Ce fut l’occasion pour nous de rencontrer Amira Zili, Directrice artistique des UV4, qui nous a parlé de cet événement en ces termes : «  Cette nomination est un vrai défi. Un défi animé par une force vitale : Nous sommes des survivants. Nous survivons à la pandémie, à la peur, à l’angoisse. Une autre approche de l’autre est là. Nous ne nous saluons plus de la même manière. Il fallait malgré tout cela, malgré ce nouveau schéma mettre en place ce projet, assurer la continuité des UV, accueillir les projets, continuer, relancer, donner un nouveau souffle… 

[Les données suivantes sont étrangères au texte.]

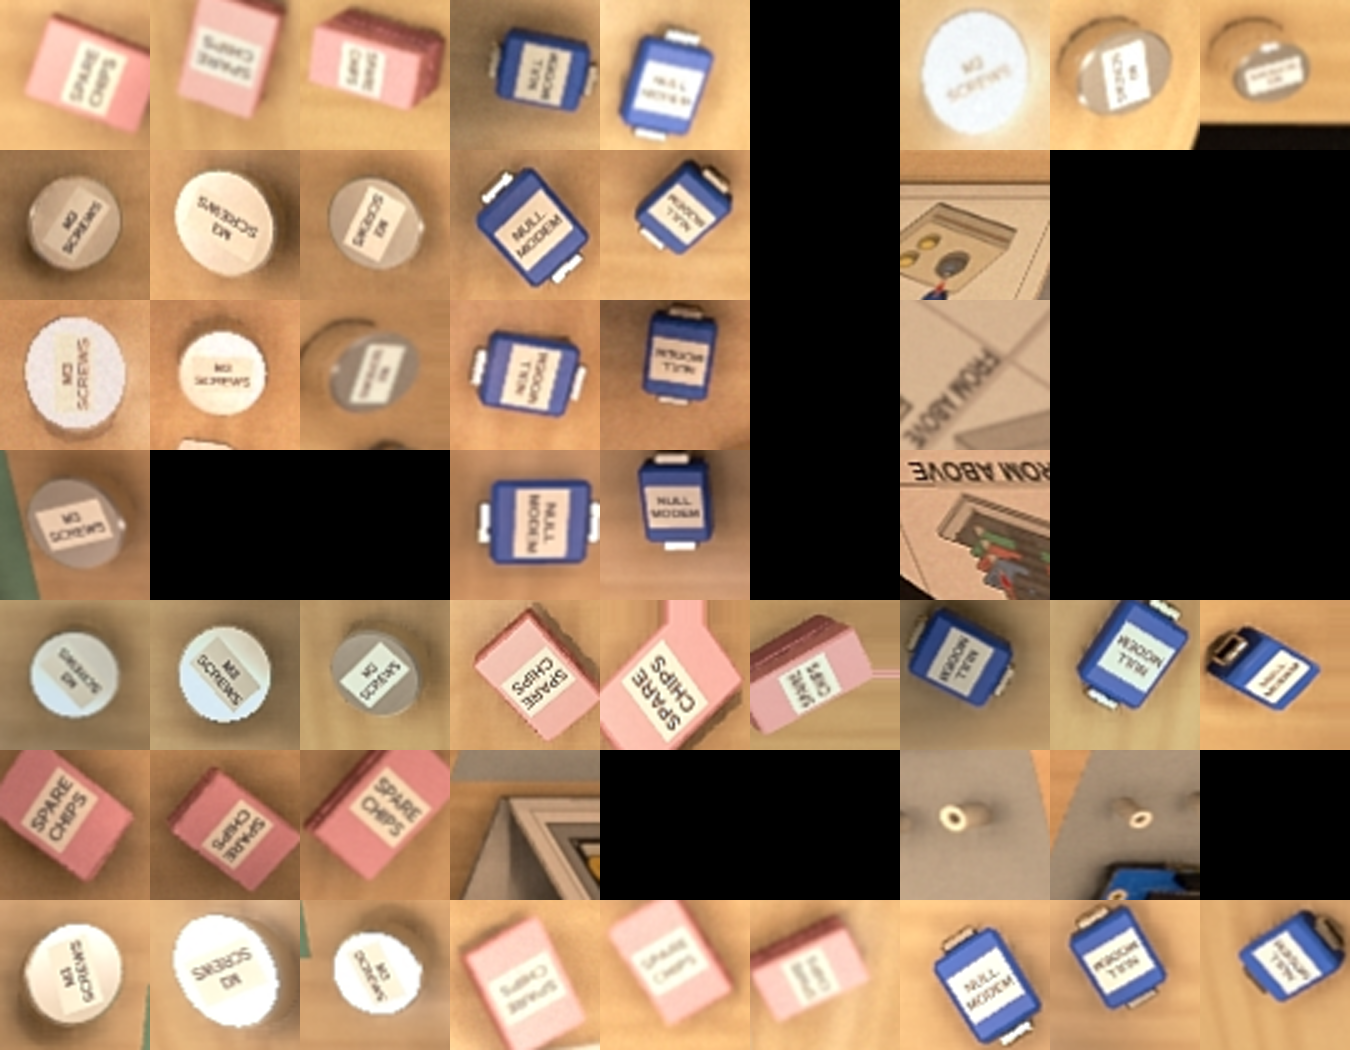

Je voulais que cette session soit une réussite, comme les précédentes. L’expérience fut enrichissante puisque le concept même des Utopies Visuelles est inédit.  Mon rôle consistait à gérer plus d’une vingtaine de manifestations, lancer la note conceptuelle, être à l’écoute des artistes, organiser les prestations urbaines, les talks, les présentations de livres, les conférences, etc. J’ai vécu au sein d’une déflagration artistique et c’est magique ! »

Sousse sous les UV4 brillait fort. Souvent il faut lever la tête haut, bien haut, pour lire un message épinglé par un artiste, d’autres fois encore il faut oser les rues  silencieuses et abandonnées pour croiser l’empreinte d’un peintre qui est passé par là.

Ici et là des murs lointains, comme des souvenirs anciens sur lesquels il reste encore les traces des premières prestations des UV. Le temps, évidemment, intervient, il signe également l’œuvre et décide de ce qu’il veut bien garder ou laisser.

Quant au passant, il aura eu sa potion de bonheur, souffle de vie, peinture, couleurs, rencontres, comme une promesse de vie. La vie après le chaos.